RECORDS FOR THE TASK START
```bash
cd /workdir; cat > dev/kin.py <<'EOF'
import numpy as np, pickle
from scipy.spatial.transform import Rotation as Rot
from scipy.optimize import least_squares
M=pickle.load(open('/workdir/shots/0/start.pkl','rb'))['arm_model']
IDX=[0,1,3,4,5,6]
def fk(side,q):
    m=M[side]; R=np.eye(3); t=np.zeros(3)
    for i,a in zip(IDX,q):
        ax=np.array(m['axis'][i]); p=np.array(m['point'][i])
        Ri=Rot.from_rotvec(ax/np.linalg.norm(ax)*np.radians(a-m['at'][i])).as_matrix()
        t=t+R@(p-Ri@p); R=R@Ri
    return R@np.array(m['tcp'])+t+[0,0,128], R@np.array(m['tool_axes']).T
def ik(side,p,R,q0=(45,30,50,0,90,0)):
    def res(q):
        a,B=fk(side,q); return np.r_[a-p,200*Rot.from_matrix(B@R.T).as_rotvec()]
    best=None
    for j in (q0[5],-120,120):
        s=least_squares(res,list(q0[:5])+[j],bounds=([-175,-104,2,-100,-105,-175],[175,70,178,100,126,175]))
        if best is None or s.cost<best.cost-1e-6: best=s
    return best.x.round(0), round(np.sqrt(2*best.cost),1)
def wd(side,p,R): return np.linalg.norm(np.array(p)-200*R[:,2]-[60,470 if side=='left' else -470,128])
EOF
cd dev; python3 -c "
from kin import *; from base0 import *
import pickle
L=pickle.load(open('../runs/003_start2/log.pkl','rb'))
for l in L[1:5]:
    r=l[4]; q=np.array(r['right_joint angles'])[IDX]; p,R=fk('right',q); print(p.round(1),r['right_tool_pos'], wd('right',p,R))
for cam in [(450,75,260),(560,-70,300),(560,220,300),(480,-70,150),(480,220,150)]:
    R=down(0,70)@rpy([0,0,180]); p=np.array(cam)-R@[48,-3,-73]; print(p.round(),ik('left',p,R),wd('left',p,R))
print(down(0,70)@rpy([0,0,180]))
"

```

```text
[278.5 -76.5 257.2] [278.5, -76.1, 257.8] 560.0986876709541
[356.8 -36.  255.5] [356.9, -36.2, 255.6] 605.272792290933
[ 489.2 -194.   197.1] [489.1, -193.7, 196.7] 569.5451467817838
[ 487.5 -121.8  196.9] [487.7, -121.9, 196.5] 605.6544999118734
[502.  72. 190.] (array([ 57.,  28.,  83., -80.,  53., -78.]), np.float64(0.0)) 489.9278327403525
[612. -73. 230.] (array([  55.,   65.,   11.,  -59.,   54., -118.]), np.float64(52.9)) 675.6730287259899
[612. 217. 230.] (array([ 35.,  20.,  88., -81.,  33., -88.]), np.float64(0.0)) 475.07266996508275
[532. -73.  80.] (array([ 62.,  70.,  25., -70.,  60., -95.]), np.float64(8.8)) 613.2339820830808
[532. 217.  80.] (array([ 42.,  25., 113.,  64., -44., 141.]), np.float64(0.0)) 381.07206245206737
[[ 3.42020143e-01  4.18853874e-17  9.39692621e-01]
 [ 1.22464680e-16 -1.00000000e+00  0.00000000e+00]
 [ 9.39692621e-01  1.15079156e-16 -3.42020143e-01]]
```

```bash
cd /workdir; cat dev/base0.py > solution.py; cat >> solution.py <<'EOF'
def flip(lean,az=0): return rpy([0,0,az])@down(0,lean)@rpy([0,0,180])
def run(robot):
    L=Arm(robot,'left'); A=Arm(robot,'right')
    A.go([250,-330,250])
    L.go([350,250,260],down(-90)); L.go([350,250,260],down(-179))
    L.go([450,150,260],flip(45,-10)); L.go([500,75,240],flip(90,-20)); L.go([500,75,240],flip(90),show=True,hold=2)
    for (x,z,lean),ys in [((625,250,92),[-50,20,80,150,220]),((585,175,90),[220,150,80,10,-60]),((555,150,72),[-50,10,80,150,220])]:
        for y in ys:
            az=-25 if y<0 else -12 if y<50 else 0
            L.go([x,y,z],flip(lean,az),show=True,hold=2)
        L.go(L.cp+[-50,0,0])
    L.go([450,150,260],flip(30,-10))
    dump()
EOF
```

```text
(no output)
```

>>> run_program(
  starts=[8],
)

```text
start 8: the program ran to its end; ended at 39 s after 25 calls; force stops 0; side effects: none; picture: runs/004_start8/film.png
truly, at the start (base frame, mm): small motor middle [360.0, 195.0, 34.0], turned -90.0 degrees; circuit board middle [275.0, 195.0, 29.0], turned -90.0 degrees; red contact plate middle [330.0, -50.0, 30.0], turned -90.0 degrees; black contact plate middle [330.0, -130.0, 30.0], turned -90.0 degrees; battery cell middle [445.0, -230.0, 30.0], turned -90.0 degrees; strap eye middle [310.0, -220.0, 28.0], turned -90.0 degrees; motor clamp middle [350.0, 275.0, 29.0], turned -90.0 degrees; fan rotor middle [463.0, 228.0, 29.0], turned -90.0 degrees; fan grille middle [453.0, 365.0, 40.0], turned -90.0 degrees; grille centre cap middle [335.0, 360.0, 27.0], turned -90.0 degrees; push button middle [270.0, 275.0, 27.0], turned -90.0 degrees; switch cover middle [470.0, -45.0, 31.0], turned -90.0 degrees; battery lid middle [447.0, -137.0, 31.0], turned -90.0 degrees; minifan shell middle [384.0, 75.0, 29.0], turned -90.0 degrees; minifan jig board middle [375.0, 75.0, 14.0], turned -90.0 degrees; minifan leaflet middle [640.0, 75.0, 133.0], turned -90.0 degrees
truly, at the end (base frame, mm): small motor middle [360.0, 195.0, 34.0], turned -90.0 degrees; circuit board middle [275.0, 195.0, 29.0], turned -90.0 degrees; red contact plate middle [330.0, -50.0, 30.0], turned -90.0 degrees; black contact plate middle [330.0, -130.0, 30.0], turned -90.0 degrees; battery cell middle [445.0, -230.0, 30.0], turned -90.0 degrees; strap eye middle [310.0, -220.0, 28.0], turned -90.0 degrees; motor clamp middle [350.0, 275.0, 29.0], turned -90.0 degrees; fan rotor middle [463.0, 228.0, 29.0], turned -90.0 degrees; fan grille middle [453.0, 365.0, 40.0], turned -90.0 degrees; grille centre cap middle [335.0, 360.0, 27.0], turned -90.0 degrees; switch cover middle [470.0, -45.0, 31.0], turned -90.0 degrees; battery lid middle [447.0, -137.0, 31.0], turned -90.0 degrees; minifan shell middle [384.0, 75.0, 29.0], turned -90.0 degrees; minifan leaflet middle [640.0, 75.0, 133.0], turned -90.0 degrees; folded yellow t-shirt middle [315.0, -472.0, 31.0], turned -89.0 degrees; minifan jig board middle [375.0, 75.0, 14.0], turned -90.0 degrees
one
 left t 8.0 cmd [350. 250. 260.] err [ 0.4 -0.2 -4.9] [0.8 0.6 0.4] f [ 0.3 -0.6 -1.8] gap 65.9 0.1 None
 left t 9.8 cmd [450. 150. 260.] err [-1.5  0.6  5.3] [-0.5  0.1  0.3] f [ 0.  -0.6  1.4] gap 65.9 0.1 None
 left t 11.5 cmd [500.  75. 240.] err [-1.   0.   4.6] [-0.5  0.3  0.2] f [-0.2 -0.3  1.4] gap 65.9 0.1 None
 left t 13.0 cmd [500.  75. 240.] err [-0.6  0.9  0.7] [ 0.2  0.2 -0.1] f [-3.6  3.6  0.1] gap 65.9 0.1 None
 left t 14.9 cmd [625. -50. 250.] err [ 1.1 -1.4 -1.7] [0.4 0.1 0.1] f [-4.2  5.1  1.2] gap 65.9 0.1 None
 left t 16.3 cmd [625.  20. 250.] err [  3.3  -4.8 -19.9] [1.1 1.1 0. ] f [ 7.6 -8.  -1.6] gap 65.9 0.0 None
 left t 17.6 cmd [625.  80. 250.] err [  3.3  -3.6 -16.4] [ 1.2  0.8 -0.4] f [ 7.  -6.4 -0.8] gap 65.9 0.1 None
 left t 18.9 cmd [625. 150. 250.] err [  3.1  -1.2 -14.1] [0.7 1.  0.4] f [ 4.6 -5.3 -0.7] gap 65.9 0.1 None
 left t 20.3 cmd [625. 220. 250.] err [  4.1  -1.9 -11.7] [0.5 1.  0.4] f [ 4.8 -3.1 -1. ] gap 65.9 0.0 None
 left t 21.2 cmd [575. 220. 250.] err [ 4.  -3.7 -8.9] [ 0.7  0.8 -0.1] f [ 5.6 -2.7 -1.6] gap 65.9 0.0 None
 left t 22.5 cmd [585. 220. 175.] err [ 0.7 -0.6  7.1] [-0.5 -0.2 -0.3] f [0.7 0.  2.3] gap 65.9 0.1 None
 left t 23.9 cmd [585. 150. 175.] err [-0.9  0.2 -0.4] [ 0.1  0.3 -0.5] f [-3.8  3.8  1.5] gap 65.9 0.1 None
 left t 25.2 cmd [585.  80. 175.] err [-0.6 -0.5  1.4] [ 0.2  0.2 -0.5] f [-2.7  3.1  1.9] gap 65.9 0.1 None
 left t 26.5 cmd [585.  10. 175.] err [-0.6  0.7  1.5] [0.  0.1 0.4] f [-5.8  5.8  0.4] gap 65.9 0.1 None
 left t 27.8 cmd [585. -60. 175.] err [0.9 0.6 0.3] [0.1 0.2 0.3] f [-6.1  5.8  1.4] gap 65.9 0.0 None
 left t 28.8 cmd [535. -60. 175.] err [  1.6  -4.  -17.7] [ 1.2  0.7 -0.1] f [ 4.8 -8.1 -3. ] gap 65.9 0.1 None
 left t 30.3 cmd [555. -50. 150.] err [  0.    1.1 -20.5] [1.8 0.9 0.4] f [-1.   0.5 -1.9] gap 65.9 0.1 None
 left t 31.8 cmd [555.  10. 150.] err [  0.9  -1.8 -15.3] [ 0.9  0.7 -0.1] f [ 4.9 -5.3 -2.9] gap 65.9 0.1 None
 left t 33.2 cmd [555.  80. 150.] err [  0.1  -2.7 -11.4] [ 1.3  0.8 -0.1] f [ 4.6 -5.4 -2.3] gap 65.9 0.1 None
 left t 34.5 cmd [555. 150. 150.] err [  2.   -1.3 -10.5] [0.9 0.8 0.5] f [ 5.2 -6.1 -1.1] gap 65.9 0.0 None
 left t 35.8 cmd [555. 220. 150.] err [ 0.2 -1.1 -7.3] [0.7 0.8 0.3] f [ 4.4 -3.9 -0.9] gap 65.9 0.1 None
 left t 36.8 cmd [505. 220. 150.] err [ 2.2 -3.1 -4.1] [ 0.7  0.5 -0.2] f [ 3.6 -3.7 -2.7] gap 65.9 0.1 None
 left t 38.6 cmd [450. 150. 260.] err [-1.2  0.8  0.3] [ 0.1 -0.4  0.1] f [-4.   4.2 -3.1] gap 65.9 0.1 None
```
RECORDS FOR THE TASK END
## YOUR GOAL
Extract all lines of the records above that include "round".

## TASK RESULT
    return best.x.round(0), round(np.sqrt(2*best.cost),1)
    r=l[4]; q=np.array(r['right_joint angles'])[IDX]; p,R=fk('right',q); print(p.round(1),r['right_tool_pos'], wd('right',p,R))
    R=down(0,70)@rpy([0,0,180]); p=np.array(cam)-R@[48,-3,-73]; print(p.round(),ik('left',p,R),wd('left',p,R))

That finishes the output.